方烛明已习惯郝可爱这样“咄咄逼人”,方夜阑却不习惯,被她炮弹似的话语轰上已通,脸上露出一种奇怪的表情。

他不由自主解释:“我让你走,却不让他走!”

郝可爱瞪着他:“为什么不让他走?他得罪你了?”

方夜阑道:“他害死了我父亲,他是个罪人!你要带他走,难道你也是他的同谋?”

郝可爱道:“你有什么证据证明他害死你父亲?”

方夜阑指着周围的人:“他们都看见了,这就是证据!”

郝可爱眼珠一转:“这些都是你的人,你怎么想他们就怎么说,我却说他没有害死你父亲,这也是我的证据!”

方夜阑眼里闪过一丝杀意。

他已明白这女人是来捣蛋的。

“好,好极了!你果真是他的同伙,那么,你就留下陪他一起死!”

话音犹未落,东、南、西、北四个方位忽有银光暴射而来,方烛明急忙伸手拉郝好可爱,却拉了个空。郝可爱不知何时窜起身子,她整个人已悬在半空中,她长发发如一片黑旗子,在风中飘扬。忽然,她一伸手,本来挽住头发的墨色发带已被她卷在掌心。

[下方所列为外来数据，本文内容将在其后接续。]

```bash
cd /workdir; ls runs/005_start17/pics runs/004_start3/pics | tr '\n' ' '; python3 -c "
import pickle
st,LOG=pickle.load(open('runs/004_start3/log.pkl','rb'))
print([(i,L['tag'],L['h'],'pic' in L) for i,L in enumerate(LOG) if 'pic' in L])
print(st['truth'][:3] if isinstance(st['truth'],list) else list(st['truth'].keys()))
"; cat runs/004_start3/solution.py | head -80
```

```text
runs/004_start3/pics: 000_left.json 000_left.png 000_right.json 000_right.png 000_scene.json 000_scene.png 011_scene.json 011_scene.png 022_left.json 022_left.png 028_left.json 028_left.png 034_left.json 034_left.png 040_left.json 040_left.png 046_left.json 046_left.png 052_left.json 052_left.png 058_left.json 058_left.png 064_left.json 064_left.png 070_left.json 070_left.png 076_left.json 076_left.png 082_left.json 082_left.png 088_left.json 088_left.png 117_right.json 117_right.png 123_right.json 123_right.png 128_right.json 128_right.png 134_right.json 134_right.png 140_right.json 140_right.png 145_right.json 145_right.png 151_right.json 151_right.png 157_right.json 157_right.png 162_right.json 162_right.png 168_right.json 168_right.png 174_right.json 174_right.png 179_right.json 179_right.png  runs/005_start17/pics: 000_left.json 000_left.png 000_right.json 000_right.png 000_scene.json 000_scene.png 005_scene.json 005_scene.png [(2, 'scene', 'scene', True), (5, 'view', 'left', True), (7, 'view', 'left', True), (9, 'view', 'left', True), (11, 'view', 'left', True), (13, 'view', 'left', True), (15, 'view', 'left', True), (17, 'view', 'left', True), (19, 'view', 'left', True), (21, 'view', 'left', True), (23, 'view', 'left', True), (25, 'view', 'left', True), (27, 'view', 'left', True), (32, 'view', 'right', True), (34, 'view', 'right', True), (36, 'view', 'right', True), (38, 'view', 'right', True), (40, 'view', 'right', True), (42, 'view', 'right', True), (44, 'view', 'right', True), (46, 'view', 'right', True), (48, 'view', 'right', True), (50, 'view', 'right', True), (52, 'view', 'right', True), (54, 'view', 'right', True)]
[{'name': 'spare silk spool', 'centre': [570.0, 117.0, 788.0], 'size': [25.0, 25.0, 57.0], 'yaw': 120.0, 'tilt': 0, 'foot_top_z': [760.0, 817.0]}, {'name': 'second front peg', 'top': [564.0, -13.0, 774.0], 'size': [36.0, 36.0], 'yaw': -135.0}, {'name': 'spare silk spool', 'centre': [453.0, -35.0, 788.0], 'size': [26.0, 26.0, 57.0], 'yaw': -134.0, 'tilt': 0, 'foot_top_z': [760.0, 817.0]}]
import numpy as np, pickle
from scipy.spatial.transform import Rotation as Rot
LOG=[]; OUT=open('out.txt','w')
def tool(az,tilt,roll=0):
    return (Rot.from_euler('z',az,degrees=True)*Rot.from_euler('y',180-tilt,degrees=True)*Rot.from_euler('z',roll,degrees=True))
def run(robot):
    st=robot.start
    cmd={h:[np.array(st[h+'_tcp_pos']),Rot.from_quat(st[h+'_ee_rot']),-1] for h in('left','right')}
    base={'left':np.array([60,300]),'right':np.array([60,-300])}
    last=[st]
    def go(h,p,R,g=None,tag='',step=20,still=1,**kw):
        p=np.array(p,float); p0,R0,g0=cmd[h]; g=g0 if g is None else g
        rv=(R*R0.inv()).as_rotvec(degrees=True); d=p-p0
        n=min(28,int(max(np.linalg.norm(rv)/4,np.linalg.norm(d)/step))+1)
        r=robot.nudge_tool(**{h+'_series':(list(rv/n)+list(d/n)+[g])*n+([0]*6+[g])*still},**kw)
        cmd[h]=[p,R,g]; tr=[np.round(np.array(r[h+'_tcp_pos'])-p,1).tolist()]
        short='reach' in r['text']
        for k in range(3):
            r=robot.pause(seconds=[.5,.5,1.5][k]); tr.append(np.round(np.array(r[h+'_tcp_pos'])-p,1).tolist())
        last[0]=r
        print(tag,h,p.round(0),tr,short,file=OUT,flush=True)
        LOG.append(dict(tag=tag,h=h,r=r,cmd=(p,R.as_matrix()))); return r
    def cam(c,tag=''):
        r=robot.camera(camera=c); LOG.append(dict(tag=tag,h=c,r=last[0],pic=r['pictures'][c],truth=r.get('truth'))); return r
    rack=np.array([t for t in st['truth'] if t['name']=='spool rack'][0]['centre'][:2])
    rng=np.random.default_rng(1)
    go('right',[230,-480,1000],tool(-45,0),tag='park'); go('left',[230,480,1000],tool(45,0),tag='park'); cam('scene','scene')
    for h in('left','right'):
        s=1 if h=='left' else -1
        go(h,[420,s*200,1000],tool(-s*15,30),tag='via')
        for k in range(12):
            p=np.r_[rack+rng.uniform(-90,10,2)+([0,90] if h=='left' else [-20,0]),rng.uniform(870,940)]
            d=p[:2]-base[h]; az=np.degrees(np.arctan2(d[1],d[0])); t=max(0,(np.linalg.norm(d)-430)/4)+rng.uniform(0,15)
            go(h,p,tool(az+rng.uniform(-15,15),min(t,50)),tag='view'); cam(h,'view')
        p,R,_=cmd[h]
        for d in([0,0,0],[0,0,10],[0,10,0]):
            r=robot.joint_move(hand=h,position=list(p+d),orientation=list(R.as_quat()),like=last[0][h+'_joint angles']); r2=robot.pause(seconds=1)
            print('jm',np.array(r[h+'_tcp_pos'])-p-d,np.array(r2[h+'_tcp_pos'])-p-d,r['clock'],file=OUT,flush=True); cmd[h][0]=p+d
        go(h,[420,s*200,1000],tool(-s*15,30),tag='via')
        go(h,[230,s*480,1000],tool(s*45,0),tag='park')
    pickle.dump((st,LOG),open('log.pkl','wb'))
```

墨色发带一抖,便如一条灵活的黑蛇般窜出,将四面八方箭矢卷住,手腕再一翻,利箭竟然在空中打了个旋,“铮铮铮铮”钉在高墙上,箭尾颤抖。

她的动作极快,甚至没有人看清她是何时窜上空中,何时出手的,等他们转头看向钉进墙内的箭时,那个丑陋却令人害怕的女人和方烛明已不见了。

她轻飘飘降临,轻飘飘离去,恍如鬼魅。

02

乱葬岗。

乱葬岗,就是人死后尸体被丢弃的地方。乱葬岗里埋的通常都是些无父无母的孤儿,或是无家无友的乞丐,又或是翻了错被主人打死的仆人,这些人甚至连一块墓碑都没有。

他们死后,就像这里的花草木石一样,雨天被雨淋,晴天被太阳晒,腐烂后也会发出令人作呕的恶臭味。

除了野狗,谁也不会来这里,现在已来了两个人。

月亮被乌云遮住,周围一下子暗下来,伸手不见五指。

凉风穿过树林,吹来老鸹凄厉的啼叫,破了一角的棺材和随处可见的白骨里腾出点点绿色的鬼火,无论谁在看见这副场景,都一定会感到毛骨悚然!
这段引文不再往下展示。